Q&A
Titan FAQs
Picking the correct compressor is vital. It needs to handle the job efficiently without driving up power bills. An oversized one can be costly, and an undersized one may struggle or even get damaged. Consider usage patterns, whether the demand is steady or variable. Choose the compressor type – rotary screw, 2-stage rotary screw, lubricated scroll or reciprocating – based on your needs. Look at power costs, minimum pressure, storage, and air quality. Getting an expert's advice is wise to avoid costly mistakes.
After determining the right size for an air compressor, it's crucial to factor in the lifetime operational costs. These costs depend on various elements, including the power efficiency in generating compressed air (kW/m3), demand variability, system pressure settings, service and maintenance expenses over 10 years, and the lifespan of major components like the screw element and electric motor. Controlling the compressor at the minimum needed for plant operation is a smart energy-saving approach. Lowering the discharge pressure by 50kPa can result in approximately 4% energy savings, a significant cost reduction.

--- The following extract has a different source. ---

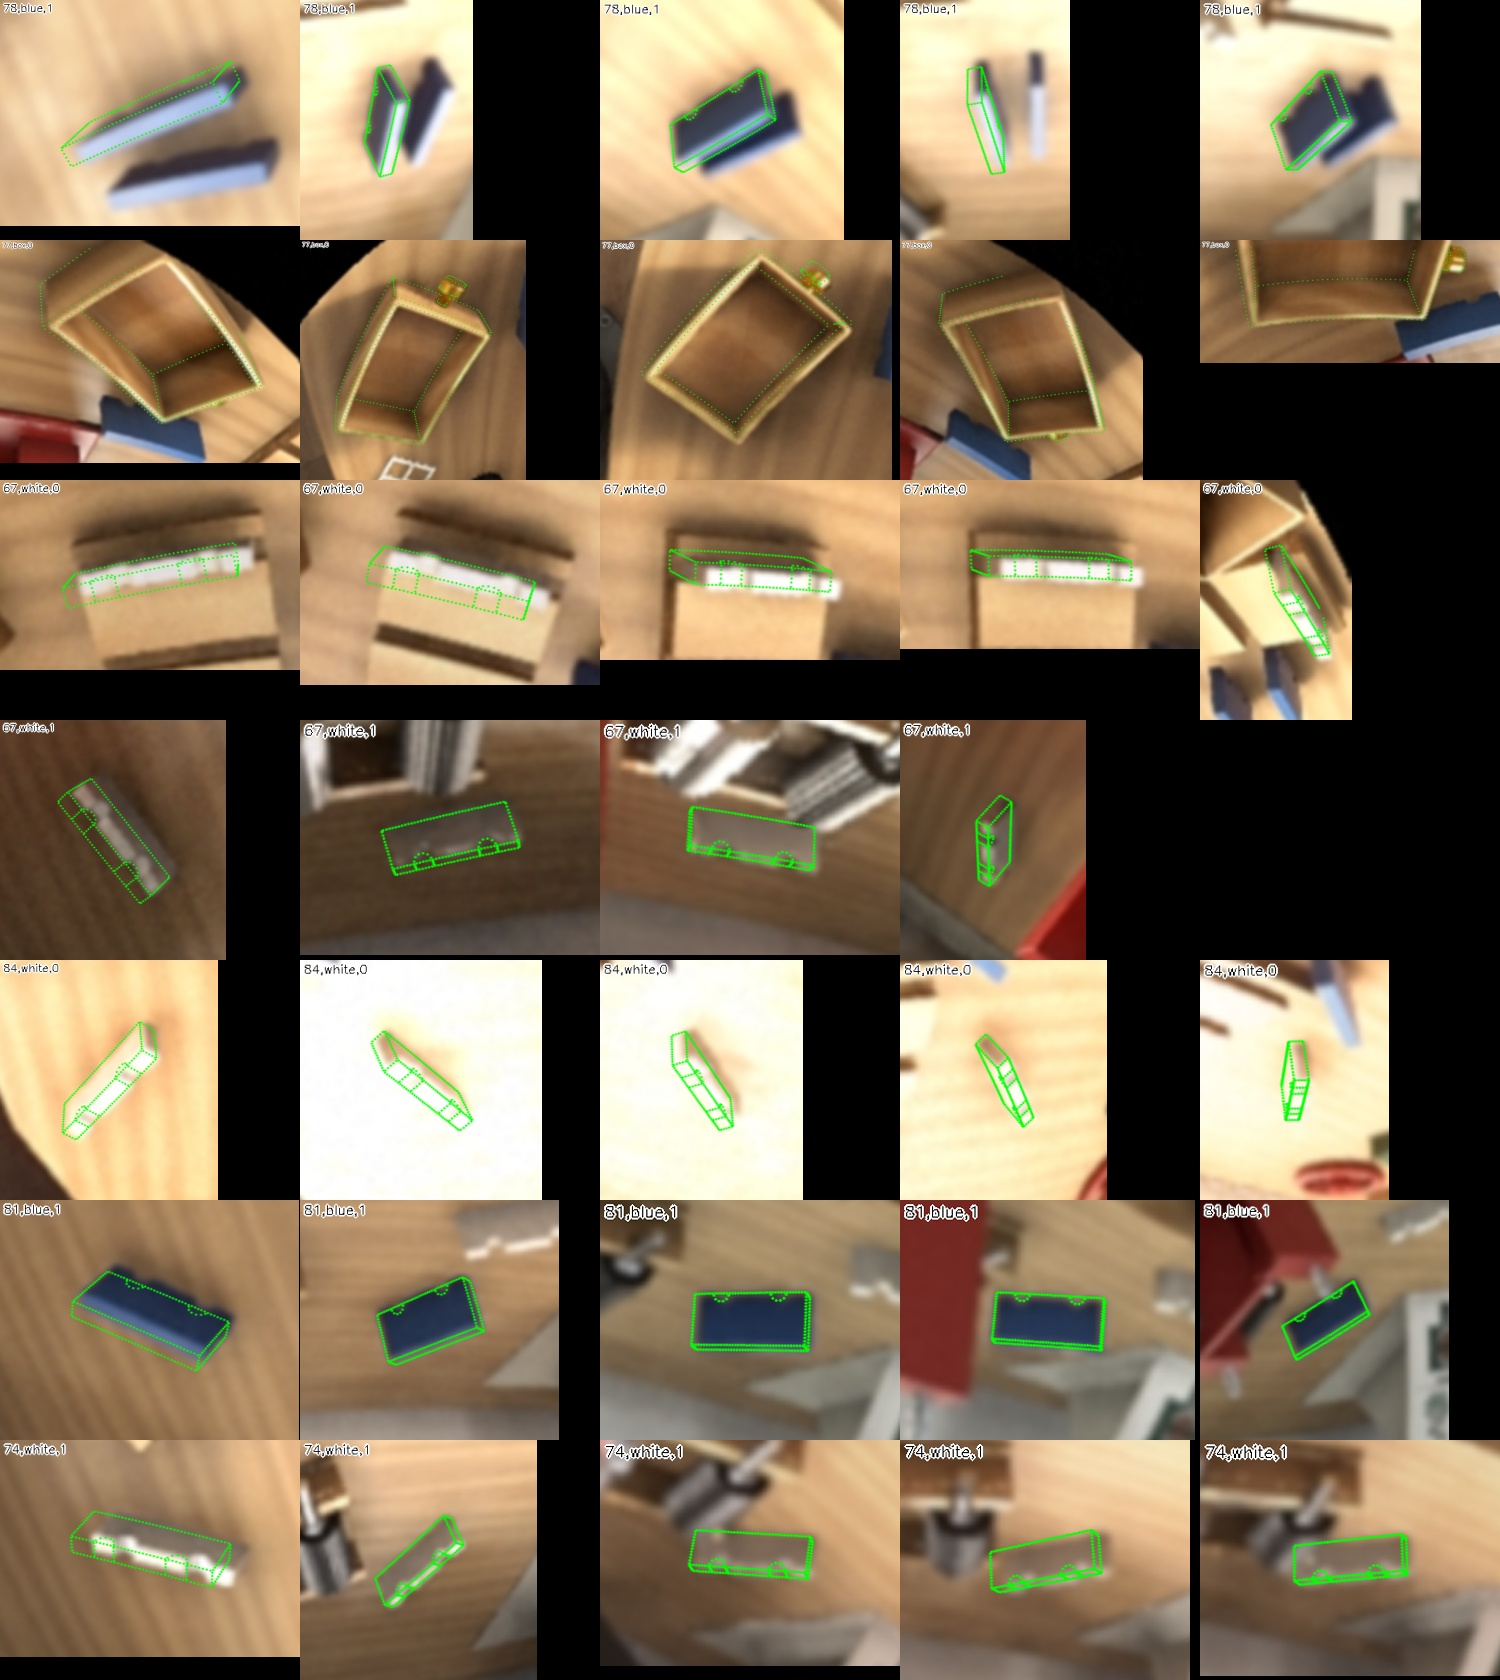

It's advisable to select a compressor slightly larger than your immediate needs. Key considerations include the volume of air required, the necessary pressure for your processes, and the intended use of the air. Titan offers assistance in sizing air compressors and ensuring the right fit with the appropriate control system and ancillaries. This can be determined either through a calculated estimate for future needs or by conducting an air audit for current requirements.
Titan is equipped with a dedicated team ready to assist customers in making informed decisions. We possess the necessary tools to conduct an impartial assessment of customer requirements, comprehend the usage of compressed air and ensure accurate equipment selection. With numerous high-profile customers across Australia, we are pleased to offer reference sites and contacts for verification of our product performance and support teams.
A stop-start air compressor operates with a pressure switch that triggers the machine to turn on and off, commonly found in reciprocating (piston) compressors. On the other hand, a constant-run compressor has a motor that runs continuously, while the compressor starts and stops to produce compressed air through a suitable control system that maintains constant motor speed even when the air demand varies. Compressors can be controlled using methods such as constant speed unloading or variable speed drive. Choosing the appropriate control system depends on your specific needs, and it's crucial to seek advice to determine the best fit for your requirements.
The expected lifespan of a screw compressor is determined by the total hours it runs. Several factors influence its longevity, including the quality of materials and components, the fundamental design, operating speed of the screw elements, operating pressure, environmental conditions, and maintenance history. With proper maintenance in line with manufacturer recommendations, it's realistic for a modern screw compressor to achieve this lifespan between bearing changes under normal operating conditions. We have found in our experience that screw compressors can generally last up to 50,000 hours work time and/or up to 10 years depending on the maintenance level completed
The maximum recommended duty cycle for a piston compressor is typically 50-60%. This calculation is derived by dividing the time the compressor is actively running by the total running time. For instance, if the compressor operates for 100 seconds and then is off for 90 seconds, the duty cycle would be 53%.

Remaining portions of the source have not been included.